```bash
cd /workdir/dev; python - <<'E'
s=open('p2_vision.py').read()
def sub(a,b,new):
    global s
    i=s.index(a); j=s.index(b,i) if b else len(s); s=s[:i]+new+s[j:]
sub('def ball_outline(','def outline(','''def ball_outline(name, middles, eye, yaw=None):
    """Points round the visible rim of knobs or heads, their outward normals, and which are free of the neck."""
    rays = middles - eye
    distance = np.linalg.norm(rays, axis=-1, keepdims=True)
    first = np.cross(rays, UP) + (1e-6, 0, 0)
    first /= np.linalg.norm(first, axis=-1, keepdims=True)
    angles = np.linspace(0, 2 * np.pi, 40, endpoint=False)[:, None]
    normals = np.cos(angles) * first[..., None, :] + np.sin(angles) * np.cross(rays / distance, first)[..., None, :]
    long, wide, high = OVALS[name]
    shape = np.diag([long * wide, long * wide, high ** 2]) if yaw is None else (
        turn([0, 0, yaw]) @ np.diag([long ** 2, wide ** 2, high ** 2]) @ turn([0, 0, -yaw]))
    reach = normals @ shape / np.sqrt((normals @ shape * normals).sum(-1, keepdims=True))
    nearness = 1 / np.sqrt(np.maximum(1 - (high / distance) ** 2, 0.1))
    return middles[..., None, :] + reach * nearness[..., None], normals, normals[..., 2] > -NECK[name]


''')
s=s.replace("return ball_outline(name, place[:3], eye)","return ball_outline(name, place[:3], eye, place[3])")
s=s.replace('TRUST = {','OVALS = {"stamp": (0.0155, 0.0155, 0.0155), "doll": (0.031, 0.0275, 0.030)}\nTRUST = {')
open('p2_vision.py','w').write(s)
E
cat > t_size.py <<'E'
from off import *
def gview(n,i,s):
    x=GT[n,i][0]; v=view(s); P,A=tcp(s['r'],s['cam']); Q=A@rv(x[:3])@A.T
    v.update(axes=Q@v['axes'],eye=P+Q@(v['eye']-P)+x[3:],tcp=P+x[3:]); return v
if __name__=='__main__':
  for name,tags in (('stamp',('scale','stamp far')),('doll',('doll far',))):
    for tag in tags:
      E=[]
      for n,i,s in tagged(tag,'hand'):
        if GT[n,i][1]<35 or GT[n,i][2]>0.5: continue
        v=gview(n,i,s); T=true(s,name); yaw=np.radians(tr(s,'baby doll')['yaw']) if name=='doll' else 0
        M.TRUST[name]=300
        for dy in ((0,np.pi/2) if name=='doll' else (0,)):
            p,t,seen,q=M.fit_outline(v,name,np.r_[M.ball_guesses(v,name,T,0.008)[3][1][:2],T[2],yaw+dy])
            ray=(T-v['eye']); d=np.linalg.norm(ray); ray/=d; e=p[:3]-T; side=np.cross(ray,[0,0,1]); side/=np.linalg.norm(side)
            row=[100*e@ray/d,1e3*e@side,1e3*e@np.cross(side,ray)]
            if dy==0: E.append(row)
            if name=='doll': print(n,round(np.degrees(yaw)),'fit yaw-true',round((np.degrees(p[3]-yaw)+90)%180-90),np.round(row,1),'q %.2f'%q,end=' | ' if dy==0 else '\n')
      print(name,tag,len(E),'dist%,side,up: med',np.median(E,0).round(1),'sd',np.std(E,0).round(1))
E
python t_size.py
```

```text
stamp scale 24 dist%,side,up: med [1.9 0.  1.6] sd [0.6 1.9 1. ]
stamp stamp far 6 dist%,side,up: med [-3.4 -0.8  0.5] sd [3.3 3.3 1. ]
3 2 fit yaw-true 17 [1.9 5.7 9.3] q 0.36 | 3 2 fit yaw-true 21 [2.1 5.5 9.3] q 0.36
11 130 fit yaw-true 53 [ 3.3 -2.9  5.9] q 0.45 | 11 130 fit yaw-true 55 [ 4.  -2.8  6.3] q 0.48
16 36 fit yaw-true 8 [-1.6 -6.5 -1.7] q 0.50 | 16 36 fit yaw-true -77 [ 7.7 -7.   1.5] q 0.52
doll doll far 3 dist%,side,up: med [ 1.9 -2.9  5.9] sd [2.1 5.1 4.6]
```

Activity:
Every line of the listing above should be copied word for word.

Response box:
```bash
cd /workdir/dev; python - <<'E'
s=open('p2_vision.py').read()
def sub(a,b,new):
    global s
    i=s.index(a); j=s.index(b,i) if b else len(s); s=s[:i]+new+s[j:]
sub('def ball_outline(','def outline(','''def ball_outline(name, middles, eye, yaw=None):
    """Points round the visible rim of knobs or heads, their outward normals, and which are free of the neck."""
    rays = middles - eye
    distance = np.linalg.norm(rays, axis=-1, keepdims=True)
    first = np.cross(rays, UP) + (1e-6, 0, 0)
    first /= np.linalg.norm(first, axis=-1, keepdims=True)
    angles = np.linspace(0, 2 * np.pi, 40, endpoint=False)[:, None]
    normals = np.cos(angles) * first[..., None, :] + np.sin(angles) * np.cross(rays / distance, first)[..., None, :]
    long, wide, high = OVALS[name]
    shape = np.diag([long * wide, long * wide, high ** 2]) if yaw is None else (
        turn([0, 0, yaw]) @ np.diag([long ** 2, wide ** 2, high ** 2]) @ turn([0, 0, -yaw]))
    reach = normals @ shape / np.sqrt((normals @ shape * normals).sum(-1, keepdims=True))
    nearness = 1 / np.sqrt(np.maximum(1 - (high / distance) ** 2, 0.1))
    return middles[..., None, :] + reach * nearness[..., None], normals, normals[..., 2] > -NECK[name]


''')
s=s.replace("return ball_outline(name, place[:3], eye)","return ball_outline(name, place[:3], eye, place[3])")
s=s.replace('TRUST = {','OVALS = {"stamp": (0.0155, 0.0155, 0.0155), "doll": (0.031, 0.0275, 0.030)}\nTRUST = {')
open('p2_vision.py','w').write(s)
E
cat > t_size.py <<'E'
from off import *
def gview(n,i,s):
    x=GT[n,i][0]; v=view(s); P,A=tcp(s['r'],s['cam']); Q=A@rv(x[:3])@A.T
    v.update(axes=Q@v['axes'],eye=P+Q@(v['eye']-P)+x[3:],tcp=P+x[3:]); return v
if __name__=='__main__':
  for name,tags in (('stamp',('scale','stamp far')),('doll',('doll far',))):
    for tag in tags:
      E=[]
      for n,i,s in tagged(tag,'hand'):
        if GT[n,i][1]<35 or GT[n,i][2]>0.5: continue
        v=gview(n,i,s); T=true(s,name); yaw=np.radians(tr(s,'baby doll')['yaw']) if name=='doll' else 0
        M.TRUST[name]=300
        for dy in ((0,np.pi/2) if name=='doll' else (0,)):
            p,t,seen,q=M.fit_outline(v,name,np.r_[M.ball_guesses(v,name,T,0.008)[3][1][:2],T[2],yaw+dy])
            ray=(T-v['eye']); d=np.linalg.norm(ray); ray/=d; e=p[:3]-T; side=np.cross(ray,[0,0,1]); side/=np.linalg.norm(side)
            row=[100*e@ray/d,1e3*e@side,1e3*e@np.cross(side,ray)]
            if dy==0: E.append(row)
            if name=='doll': print(n,round(np.degrees(yaw)),'fit yaw-true',round((np.degrees(p[3]-yaw)+90)%180-90),np.round(row,1),'q %.2f'%q,end=' | ' if dy==0 else '\n')
      print(name,tag,len(E),'dist%,side,up: med',np.median(E,0).round(1),'sd',np.std(E,0).round(1))
E
python t_size.py
```

```text
stamp scale 24 dist%,side,up: med [1.9 0.  1.6] sd [0.6 1.9 1. ]
stamp stamp far 6 dist%,side,up: med [-3.4 -0.8  0.5] sd [3.3 3.3 1. ]
3 2 fit yaw-true 17 [1.9 5.7 9.3] q 0.36 | 3 2 fit yaw-true 21 [2.1 5.5 9.3] q 0.36
11 130 fit yaw-true 53 [ 3.3 -2.9  5.9] q 0.45 | 11 130 fit yaw-true 55 [ 4.  -2.8  6.3] q 0.48
16 36 fit yaw-true 8 [-1.6 -6.5 -1.7] q 0.50 | 16 36 fit yaw-true -77 [ 7.7 -7.   1.5] q 0.52
doll doll far 3 dist%,side,up: med [ 1.9 -2.9  5.9] sd [2.1 5.1 4.6]
```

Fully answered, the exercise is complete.